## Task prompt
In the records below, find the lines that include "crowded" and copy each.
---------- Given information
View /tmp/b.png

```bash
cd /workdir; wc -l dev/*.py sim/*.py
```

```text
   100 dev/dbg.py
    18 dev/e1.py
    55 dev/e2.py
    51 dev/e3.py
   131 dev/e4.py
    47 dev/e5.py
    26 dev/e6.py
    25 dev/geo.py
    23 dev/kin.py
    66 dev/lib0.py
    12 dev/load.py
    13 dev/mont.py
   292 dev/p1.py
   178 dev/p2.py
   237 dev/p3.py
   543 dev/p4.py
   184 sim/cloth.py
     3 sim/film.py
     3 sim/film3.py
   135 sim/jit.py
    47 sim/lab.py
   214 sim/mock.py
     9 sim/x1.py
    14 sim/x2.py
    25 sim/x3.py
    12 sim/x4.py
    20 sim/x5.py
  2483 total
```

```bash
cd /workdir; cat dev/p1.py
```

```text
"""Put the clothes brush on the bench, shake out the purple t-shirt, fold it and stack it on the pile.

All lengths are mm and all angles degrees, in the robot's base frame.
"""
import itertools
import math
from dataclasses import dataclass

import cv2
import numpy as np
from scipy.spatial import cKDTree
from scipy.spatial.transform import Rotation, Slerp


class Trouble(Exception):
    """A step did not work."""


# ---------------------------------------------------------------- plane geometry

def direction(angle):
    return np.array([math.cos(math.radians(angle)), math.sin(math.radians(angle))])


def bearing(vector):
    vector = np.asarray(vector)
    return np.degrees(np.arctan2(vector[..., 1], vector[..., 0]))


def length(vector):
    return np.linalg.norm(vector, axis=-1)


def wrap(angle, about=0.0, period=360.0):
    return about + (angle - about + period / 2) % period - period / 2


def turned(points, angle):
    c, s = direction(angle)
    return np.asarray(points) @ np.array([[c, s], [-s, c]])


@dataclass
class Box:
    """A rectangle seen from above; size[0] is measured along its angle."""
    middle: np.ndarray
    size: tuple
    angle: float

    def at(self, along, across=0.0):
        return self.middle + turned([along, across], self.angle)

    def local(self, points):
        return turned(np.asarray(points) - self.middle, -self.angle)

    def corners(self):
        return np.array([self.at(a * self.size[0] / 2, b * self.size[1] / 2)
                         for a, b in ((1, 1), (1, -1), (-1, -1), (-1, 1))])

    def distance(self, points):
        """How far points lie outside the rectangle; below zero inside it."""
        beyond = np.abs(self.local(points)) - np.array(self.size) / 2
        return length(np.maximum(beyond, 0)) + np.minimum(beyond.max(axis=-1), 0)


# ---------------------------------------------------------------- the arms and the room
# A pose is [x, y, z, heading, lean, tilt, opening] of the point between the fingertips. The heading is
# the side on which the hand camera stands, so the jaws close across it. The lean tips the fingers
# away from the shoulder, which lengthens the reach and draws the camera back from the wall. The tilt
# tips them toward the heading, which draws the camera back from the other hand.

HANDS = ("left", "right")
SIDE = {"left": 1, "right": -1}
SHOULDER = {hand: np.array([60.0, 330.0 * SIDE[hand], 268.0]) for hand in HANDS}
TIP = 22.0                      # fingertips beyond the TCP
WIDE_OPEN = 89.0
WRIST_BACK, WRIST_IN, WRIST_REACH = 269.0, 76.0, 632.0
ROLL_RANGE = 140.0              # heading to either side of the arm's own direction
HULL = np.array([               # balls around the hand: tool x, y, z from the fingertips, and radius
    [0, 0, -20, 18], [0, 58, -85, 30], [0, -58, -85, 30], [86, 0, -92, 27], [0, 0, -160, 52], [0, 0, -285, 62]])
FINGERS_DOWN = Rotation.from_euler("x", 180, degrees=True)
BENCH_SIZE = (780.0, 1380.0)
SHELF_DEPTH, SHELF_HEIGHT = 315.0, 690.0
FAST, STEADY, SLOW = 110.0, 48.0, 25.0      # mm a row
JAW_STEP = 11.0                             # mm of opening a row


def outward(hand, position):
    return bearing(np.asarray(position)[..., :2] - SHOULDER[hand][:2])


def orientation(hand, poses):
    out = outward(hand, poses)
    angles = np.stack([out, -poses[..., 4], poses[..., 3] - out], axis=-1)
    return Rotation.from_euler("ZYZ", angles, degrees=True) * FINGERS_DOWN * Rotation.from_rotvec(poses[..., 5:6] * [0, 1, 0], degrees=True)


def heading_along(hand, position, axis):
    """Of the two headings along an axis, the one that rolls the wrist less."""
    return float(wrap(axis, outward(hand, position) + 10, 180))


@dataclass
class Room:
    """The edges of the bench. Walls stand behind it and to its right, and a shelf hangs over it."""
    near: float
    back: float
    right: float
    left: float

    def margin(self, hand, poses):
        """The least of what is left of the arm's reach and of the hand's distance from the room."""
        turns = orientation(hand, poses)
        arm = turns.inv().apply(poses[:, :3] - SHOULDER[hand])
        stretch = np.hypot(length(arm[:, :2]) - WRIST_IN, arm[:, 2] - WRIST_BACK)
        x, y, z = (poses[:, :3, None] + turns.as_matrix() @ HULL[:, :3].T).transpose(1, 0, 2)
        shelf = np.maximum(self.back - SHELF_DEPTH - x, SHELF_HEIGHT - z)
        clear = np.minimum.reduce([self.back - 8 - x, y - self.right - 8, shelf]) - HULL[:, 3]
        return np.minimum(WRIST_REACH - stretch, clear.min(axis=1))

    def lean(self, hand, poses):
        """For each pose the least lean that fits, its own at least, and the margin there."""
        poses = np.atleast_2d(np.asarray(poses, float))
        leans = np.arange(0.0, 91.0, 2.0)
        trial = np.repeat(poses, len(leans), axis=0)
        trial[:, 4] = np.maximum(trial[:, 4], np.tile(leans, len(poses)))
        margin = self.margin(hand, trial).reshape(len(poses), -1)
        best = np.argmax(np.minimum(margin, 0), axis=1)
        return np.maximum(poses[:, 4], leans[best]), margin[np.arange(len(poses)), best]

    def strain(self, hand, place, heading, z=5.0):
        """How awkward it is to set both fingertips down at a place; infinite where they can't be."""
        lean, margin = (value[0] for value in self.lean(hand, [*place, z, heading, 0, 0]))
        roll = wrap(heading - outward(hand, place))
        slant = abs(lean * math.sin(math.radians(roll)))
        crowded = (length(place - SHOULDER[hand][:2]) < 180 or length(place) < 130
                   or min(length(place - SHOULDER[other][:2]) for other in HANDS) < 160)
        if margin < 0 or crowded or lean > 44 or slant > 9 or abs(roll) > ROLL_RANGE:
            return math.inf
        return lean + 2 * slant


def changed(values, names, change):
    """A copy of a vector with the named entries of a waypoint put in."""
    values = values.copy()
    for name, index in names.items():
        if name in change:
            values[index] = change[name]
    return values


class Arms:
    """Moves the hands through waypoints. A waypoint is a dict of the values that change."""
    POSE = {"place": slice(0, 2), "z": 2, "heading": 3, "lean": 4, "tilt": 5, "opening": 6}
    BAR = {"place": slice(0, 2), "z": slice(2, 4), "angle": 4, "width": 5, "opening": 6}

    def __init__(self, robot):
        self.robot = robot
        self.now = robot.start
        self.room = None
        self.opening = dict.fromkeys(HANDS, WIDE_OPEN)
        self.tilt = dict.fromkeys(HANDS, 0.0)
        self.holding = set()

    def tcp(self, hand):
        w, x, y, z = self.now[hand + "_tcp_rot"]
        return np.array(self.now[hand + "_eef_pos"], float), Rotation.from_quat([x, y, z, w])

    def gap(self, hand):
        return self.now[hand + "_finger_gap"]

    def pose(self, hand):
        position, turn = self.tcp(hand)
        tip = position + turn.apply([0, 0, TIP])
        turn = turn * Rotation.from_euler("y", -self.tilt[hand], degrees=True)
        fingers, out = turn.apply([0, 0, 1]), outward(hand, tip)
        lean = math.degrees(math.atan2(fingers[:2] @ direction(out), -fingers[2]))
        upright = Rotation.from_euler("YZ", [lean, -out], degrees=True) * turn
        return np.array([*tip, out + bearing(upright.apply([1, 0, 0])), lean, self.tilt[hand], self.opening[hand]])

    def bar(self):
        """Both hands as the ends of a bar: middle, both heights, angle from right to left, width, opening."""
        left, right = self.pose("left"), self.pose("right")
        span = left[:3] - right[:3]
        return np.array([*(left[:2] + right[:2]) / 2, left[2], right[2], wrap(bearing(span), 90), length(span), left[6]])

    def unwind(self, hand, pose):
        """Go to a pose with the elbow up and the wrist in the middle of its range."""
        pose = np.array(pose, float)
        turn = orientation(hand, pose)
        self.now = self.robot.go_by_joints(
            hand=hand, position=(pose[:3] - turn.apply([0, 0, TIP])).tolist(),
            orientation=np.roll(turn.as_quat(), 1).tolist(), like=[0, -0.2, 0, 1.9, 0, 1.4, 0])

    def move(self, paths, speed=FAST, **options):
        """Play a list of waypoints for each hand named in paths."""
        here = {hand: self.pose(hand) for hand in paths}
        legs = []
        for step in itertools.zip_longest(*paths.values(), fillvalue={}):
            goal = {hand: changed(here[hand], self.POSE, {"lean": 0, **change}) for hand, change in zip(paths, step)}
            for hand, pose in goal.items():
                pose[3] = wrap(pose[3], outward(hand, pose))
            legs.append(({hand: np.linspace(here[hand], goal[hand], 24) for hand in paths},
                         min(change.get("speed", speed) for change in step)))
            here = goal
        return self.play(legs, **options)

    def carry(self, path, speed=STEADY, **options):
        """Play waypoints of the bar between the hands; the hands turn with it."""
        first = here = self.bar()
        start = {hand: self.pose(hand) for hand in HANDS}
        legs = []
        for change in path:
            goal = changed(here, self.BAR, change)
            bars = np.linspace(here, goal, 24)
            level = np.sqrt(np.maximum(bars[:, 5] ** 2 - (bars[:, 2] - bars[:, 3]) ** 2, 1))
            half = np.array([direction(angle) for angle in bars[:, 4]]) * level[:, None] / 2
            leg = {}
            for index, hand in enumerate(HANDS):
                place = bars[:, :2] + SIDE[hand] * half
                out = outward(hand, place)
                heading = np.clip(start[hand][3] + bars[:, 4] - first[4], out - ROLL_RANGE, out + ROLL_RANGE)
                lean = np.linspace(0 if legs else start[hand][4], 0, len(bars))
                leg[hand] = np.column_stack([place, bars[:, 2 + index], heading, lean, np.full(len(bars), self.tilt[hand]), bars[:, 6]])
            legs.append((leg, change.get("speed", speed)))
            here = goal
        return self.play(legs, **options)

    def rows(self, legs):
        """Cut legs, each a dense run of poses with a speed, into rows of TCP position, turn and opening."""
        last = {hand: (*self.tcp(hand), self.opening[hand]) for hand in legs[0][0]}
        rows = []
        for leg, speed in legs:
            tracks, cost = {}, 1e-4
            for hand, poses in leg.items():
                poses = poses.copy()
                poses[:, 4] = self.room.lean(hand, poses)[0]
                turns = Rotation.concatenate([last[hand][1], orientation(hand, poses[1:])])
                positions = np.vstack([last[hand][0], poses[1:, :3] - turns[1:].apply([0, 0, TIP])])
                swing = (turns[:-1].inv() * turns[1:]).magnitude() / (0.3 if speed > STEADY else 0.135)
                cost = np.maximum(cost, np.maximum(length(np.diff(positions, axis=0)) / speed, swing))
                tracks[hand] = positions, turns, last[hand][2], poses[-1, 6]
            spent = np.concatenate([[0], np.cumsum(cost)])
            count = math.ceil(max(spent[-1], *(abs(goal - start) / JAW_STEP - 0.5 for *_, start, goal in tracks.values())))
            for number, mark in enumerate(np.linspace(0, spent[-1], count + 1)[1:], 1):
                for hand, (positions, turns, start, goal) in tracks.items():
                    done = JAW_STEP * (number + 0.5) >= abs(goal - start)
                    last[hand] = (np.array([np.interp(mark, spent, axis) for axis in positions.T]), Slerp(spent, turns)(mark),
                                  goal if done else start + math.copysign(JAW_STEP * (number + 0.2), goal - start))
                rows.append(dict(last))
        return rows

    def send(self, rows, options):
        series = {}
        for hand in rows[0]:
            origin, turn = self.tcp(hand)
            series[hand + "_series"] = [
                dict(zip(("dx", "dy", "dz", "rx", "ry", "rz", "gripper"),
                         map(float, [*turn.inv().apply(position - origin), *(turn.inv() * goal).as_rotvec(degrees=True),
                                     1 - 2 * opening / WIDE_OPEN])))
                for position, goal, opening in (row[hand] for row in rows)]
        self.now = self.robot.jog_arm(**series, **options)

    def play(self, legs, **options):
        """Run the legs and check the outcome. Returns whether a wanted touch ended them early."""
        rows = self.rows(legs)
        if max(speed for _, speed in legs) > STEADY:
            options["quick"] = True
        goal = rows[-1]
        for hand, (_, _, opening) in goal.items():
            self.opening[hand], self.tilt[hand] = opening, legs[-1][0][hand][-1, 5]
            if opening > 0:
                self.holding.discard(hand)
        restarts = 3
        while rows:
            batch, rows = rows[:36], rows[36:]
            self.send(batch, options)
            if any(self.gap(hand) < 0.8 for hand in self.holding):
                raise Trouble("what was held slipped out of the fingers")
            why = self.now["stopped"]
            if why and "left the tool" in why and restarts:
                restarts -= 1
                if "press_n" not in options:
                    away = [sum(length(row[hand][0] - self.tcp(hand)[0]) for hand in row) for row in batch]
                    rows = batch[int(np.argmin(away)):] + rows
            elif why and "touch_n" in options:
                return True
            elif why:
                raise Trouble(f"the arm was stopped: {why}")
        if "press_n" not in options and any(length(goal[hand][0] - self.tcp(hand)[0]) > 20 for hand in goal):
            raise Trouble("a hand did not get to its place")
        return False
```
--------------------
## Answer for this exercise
        crowded = (length(place - SHOULDER[hand][:2]) < 180 or length(place) < 130
        if margin < 0 or crowded or lean > 44 or slant > 9 or abs(roll) > ROLL_RANGE:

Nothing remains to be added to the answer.